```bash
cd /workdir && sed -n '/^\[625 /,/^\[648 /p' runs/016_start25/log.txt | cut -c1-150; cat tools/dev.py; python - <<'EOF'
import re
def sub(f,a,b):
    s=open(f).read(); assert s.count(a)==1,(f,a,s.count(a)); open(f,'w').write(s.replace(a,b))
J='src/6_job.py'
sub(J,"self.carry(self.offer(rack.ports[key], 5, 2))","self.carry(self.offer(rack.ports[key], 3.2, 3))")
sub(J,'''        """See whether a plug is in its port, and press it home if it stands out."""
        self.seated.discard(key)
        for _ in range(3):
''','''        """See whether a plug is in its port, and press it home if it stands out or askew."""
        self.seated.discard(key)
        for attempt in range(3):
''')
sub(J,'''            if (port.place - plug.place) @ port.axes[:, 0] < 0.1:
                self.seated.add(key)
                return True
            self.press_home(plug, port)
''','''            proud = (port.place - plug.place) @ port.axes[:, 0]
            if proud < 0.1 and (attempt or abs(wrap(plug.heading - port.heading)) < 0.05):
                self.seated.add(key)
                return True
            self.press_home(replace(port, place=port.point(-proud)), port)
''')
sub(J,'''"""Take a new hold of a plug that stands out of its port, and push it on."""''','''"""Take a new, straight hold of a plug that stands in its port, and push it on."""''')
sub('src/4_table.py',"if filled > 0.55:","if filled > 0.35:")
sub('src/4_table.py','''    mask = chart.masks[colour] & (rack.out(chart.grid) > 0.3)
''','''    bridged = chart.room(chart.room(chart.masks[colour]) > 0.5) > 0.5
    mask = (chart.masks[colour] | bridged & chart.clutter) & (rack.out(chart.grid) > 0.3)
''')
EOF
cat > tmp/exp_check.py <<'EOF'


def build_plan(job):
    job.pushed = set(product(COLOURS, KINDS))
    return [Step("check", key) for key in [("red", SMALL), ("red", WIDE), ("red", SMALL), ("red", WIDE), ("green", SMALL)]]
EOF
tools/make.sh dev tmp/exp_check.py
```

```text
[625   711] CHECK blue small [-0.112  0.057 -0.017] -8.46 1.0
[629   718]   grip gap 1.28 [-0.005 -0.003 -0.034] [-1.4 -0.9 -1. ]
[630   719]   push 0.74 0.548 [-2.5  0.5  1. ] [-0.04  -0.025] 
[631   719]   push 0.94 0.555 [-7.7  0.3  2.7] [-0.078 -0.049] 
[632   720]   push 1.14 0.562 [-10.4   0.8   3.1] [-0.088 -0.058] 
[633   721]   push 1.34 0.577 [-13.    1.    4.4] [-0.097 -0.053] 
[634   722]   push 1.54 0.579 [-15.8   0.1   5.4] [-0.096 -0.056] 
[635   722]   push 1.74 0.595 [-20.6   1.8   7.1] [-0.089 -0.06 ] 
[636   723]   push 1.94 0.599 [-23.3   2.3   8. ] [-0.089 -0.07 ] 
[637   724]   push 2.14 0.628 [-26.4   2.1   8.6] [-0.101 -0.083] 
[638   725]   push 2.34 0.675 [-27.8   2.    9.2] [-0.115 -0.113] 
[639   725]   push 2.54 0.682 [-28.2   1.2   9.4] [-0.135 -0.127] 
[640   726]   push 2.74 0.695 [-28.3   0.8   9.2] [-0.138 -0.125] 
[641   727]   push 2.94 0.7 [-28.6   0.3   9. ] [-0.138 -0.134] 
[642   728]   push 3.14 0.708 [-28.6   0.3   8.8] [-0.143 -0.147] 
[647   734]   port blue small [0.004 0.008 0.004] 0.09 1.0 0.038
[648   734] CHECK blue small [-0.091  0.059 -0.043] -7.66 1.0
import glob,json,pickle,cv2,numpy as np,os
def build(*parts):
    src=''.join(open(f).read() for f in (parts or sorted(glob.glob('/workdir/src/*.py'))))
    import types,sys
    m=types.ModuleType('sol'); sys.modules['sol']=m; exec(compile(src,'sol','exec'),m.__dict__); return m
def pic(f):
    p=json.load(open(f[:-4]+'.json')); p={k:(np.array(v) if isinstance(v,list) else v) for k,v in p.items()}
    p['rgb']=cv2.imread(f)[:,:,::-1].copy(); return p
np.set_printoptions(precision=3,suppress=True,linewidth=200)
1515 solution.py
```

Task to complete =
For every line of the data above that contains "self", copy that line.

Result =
sub(J,"self.carry(self.offer(rack.ports[key], 5, 2))","self.carry(self.offer(rack.ports[key], 3.2, 3))")
        self.seated.discard(key)
        self.seated.discard(key)
                self.seated.add(key)
            self.press_home(plug, port)
                self.seated.add(key)
            self.press_home(replace(port, place=port.point(-proud)), port)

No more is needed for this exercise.